Implementation of backpropagation artificial neural network for early detection of vitamin and mineral deficiency
Author(s) -
Nina Sevani,
Iwan Aang Soenandi,
Fajar Saputra
Publication year - 2020
Publication title -
iop conference series. materials science and engineering
Language(s) - English
Resource type - Journals
eISSN - 1757-899X
pISSN - 1757-8981
DOI - 10.1088/1757-899x/847/1/012043
Subject(s) - backpropagation , artificial neural network , computer science , word error rate , vitamin , artificial intelligence , machine learning , medicine
Basic Health Research data in 2018 show that around 95.5 percent of Indonesian people less consumption of fruit and vegetables.
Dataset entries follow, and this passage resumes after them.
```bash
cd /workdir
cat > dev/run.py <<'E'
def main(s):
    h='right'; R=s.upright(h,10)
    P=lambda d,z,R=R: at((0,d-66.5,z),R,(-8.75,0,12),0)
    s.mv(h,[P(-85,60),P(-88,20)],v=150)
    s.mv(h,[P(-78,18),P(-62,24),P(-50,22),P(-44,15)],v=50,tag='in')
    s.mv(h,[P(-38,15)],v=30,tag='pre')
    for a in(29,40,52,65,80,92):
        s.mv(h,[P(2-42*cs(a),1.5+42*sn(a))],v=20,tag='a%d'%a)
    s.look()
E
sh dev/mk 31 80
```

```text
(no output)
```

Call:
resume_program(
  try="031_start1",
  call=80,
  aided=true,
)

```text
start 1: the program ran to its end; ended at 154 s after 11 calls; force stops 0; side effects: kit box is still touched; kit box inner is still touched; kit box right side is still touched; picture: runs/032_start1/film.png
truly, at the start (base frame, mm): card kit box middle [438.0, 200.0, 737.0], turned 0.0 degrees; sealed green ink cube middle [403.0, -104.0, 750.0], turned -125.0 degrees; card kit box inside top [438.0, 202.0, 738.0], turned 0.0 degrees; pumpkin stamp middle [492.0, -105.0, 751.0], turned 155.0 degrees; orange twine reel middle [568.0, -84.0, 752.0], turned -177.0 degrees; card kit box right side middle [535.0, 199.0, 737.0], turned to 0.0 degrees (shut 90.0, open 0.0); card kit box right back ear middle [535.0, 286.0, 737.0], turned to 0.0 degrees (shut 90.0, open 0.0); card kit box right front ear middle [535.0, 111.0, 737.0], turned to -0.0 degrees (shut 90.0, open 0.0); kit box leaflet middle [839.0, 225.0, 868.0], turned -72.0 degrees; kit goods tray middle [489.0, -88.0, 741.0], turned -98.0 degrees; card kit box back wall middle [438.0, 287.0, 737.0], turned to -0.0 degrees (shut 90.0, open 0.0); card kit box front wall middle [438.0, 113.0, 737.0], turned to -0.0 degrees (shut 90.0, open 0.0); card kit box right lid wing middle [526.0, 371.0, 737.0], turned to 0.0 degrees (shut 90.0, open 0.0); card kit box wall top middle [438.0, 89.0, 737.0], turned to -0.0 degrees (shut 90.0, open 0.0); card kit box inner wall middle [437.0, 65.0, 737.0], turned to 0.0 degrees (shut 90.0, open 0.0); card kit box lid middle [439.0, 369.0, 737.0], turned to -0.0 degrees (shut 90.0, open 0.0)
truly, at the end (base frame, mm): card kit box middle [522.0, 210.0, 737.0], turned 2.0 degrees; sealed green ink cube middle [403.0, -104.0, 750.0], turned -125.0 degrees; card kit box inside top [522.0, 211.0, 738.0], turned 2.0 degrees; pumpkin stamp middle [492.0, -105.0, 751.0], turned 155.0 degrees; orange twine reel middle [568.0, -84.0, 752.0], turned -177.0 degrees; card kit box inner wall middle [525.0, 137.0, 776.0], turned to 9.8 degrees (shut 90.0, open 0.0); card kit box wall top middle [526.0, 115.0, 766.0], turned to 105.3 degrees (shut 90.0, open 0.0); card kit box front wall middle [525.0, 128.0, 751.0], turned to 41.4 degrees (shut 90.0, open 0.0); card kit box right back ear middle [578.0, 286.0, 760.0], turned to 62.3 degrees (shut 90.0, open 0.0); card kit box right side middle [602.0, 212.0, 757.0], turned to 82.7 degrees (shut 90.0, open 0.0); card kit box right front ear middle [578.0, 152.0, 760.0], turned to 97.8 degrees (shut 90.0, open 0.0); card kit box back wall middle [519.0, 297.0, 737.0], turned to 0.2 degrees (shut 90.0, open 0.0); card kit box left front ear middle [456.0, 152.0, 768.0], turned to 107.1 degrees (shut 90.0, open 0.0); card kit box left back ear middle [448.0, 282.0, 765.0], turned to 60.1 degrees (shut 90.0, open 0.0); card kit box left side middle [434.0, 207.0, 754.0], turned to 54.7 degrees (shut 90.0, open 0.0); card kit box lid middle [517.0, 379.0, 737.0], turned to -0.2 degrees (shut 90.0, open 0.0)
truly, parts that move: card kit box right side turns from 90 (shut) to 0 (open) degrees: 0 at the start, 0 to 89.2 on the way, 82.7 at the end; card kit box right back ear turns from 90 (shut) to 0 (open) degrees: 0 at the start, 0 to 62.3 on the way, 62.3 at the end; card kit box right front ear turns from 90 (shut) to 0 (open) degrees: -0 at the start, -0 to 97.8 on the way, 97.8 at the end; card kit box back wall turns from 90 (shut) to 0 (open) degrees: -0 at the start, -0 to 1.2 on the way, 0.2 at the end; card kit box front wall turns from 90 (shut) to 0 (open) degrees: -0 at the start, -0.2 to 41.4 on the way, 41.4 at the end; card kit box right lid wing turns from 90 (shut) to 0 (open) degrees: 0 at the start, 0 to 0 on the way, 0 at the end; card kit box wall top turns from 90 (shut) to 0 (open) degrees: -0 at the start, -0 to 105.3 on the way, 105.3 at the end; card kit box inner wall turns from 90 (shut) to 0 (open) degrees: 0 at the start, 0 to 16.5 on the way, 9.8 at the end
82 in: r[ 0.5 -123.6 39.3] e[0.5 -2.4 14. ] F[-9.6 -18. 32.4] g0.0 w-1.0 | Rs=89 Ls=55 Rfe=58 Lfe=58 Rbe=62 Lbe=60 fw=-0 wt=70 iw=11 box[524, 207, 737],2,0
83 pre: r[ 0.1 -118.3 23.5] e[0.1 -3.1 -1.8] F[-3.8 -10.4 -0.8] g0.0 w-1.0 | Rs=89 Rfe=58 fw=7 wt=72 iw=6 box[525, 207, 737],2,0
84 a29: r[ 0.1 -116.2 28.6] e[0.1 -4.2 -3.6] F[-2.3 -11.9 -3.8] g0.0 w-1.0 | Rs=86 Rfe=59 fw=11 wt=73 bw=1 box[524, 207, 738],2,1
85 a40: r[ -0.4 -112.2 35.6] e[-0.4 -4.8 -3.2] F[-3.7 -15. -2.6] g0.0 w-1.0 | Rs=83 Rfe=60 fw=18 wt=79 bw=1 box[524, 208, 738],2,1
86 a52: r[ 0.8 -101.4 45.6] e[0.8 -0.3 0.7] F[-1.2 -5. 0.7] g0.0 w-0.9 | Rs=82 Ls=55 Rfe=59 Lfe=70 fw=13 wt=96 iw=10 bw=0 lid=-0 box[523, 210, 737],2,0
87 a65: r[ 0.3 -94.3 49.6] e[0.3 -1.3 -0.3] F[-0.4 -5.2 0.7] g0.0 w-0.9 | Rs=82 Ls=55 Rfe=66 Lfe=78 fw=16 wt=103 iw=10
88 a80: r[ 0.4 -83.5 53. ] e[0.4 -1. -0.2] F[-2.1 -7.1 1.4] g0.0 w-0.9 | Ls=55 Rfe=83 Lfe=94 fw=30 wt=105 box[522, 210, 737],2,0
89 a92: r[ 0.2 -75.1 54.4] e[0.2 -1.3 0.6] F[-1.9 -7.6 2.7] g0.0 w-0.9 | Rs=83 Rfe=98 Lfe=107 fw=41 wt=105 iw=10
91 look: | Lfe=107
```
This condition then leads to the suspicion of vitamin and mineral deficiency in Indonesia people. Several methods have been used to detect vitamin and mineral deficiency, such as convolutional rule-based and certainty factor method. However, these methods are less adaptive to adapt to the changes in symptoms when detecting vitamin and mineral deficiencies. This paper proposes an artificial neural network (ANN) using backpropagation (BPN) to detect the vitamin and mineral deficiencies in the human body. Using 107 input of physical symptoms and 17 output of the type of vitamin and mineral, the architecture of the ANN consist of 107-50-17 neurons for the input layer, hidden layer, and output layer respectively. Based on some trial and error experiments, can be determined the epoch, the learning rate, and the error rate to produce the optimal result of the detection. This experiment using 623 epochs, 0.0517 error rate, and 0.1 for the learning rate. The performance measurement conducted using precision, recall, and F-score, for each class output. The experiment shows the proposed ANN using BPN reaches an accuracy level of 73%.